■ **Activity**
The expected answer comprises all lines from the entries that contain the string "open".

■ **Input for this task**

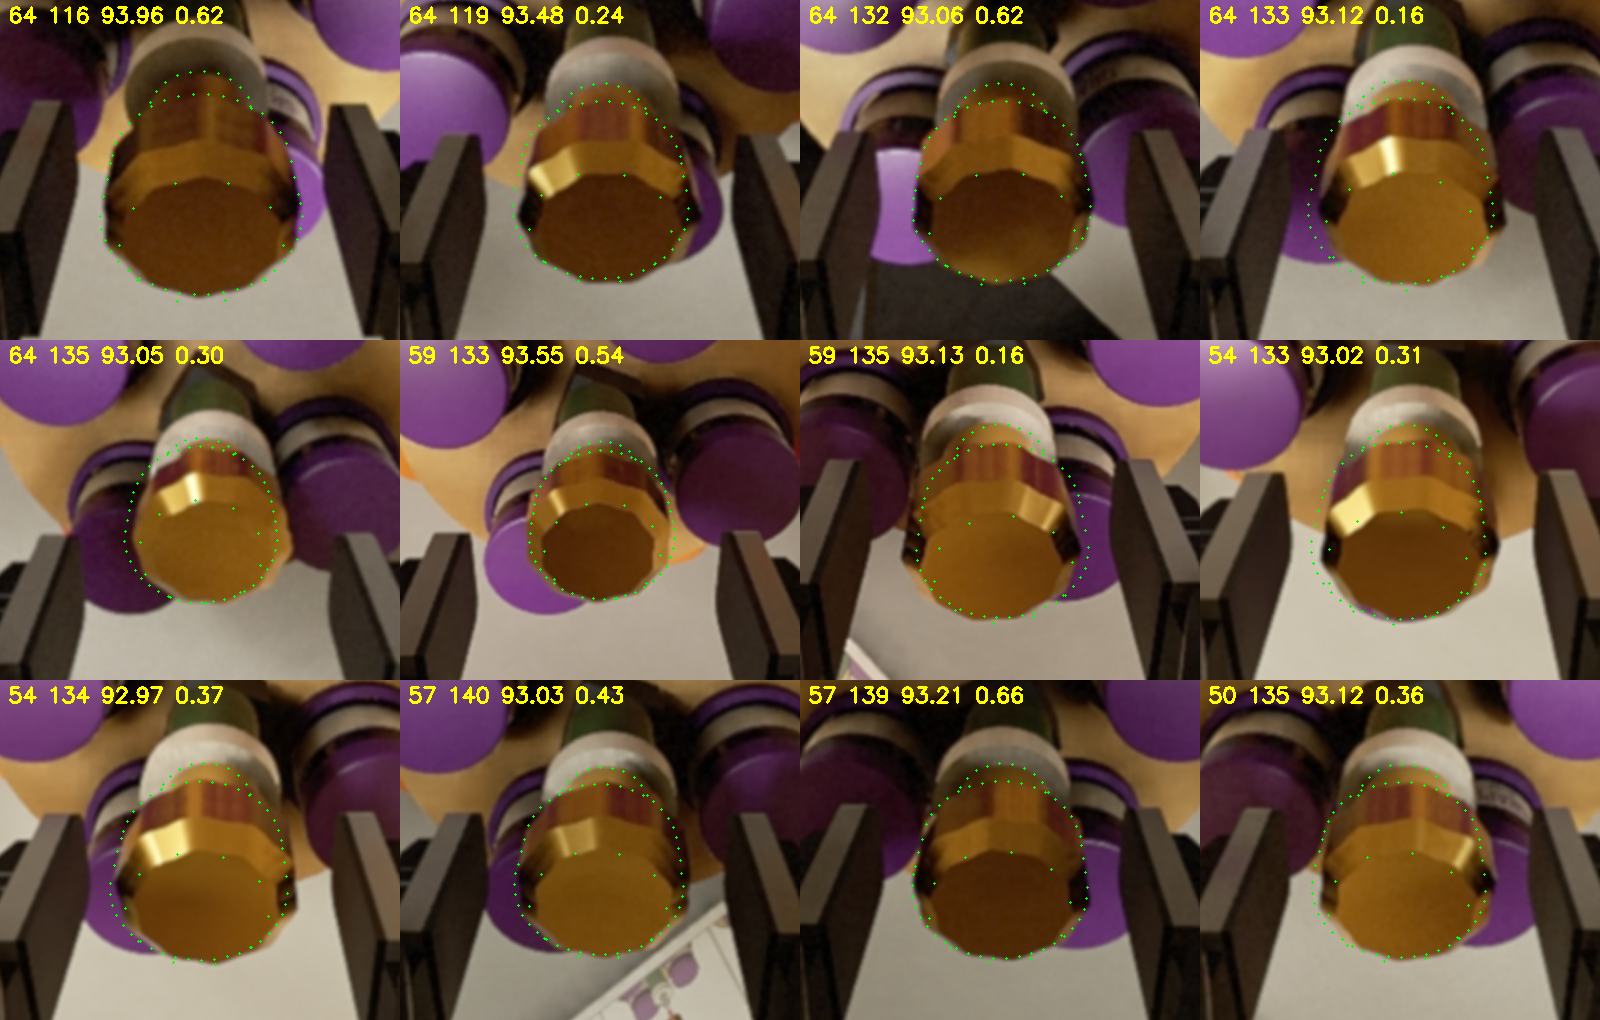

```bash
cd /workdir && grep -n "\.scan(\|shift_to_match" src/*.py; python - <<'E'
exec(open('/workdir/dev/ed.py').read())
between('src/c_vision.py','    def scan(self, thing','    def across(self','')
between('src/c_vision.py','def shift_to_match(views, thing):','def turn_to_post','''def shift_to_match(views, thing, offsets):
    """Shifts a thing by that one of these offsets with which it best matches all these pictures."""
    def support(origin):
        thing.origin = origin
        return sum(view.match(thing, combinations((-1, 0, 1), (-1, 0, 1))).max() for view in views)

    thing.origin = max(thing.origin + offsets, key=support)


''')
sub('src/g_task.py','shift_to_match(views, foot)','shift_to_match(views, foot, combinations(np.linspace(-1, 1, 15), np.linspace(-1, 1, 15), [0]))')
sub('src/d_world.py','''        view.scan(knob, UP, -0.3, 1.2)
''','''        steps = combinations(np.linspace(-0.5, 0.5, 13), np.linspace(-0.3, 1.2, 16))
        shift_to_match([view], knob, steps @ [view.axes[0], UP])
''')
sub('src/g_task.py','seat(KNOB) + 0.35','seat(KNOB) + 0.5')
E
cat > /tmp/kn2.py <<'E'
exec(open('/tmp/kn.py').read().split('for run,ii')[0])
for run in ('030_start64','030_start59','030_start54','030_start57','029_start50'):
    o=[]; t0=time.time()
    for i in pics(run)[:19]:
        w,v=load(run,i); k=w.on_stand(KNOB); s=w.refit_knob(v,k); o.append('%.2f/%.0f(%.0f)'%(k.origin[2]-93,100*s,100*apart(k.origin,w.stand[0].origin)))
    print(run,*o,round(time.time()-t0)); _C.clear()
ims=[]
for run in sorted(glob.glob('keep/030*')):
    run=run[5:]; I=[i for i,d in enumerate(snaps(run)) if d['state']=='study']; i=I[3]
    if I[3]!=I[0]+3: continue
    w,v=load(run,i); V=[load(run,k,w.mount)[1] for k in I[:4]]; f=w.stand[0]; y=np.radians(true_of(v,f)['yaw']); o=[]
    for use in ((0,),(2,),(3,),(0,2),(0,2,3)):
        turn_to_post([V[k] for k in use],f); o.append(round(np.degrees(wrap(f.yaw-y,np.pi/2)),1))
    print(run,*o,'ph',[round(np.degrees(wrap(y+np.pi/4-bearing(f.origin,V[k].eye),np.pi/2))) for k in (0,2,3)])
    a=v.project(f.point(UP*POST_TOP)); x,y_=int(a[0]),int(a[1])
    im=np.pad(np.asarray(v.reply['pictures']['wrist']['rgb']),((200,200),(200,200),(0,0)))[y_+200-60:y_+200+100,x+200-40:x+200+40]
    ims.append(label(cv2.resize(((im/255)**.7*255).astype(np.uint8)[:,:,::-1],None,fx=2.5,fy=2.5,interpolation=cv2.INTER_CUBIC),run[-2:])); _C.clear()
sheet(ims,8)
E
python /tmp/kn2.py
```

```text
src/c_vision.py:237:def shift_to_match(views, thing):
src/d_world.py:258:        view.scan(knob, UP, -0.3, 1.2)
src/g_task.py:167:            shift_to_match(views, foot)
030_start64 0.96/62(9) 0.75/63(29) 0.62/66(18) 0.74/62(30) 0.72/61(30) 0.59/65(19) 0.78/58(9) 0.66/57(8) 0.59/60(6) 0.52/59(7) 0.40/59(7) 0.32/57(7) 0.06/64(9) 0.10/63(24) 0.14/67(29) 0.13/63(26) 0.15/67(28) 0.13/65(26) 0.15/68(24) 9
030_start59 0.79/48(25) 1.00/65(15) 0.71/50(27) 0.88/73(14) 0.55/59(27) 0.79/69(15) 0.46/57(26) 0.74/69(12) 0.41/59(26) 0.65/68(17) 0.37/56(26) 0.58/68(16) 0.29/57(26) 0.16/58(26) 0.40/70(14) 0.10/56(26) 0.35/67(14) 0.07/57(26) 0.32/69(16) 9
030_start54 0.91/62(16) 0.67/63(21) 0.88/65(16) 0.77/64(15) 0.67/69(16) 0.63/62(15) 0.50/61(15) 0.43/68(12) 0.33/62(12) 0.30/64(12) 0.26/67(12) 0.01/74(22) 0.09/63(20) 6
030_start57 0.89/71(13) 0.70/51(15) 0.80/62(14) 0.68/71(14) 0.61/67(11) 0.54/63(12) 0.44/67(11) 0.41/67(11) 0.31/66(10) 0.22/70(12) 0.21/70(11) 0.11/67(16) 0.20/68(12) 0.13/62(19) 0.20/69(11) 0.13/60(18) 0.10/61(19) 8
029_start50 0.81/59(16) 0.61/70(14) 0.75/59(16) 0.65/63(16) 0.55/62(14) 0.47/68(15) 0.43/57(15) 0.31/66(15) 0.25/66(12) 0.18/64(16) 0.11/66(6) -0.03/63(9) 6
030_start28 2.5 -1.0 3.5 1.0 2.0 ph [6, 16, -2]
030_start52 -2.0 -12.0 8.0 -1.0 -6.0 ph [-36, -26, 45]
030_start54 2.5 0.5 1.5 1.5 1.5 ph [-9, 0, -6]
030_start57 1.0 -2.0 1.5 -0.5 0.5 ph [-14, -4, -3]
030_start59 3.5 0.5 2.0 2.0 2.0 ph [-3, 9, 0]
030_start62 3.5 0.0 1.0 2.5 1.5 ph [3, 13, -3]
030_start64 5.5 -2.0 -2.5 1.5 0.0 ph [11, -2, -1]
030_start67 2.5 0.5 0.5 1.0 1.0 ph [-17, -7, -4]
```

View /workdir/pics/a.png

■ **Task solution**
exec(open('/workdir/dev/ed.py').read())
exec(open('/tmp/kn.py').read().split('for run,ii')[0])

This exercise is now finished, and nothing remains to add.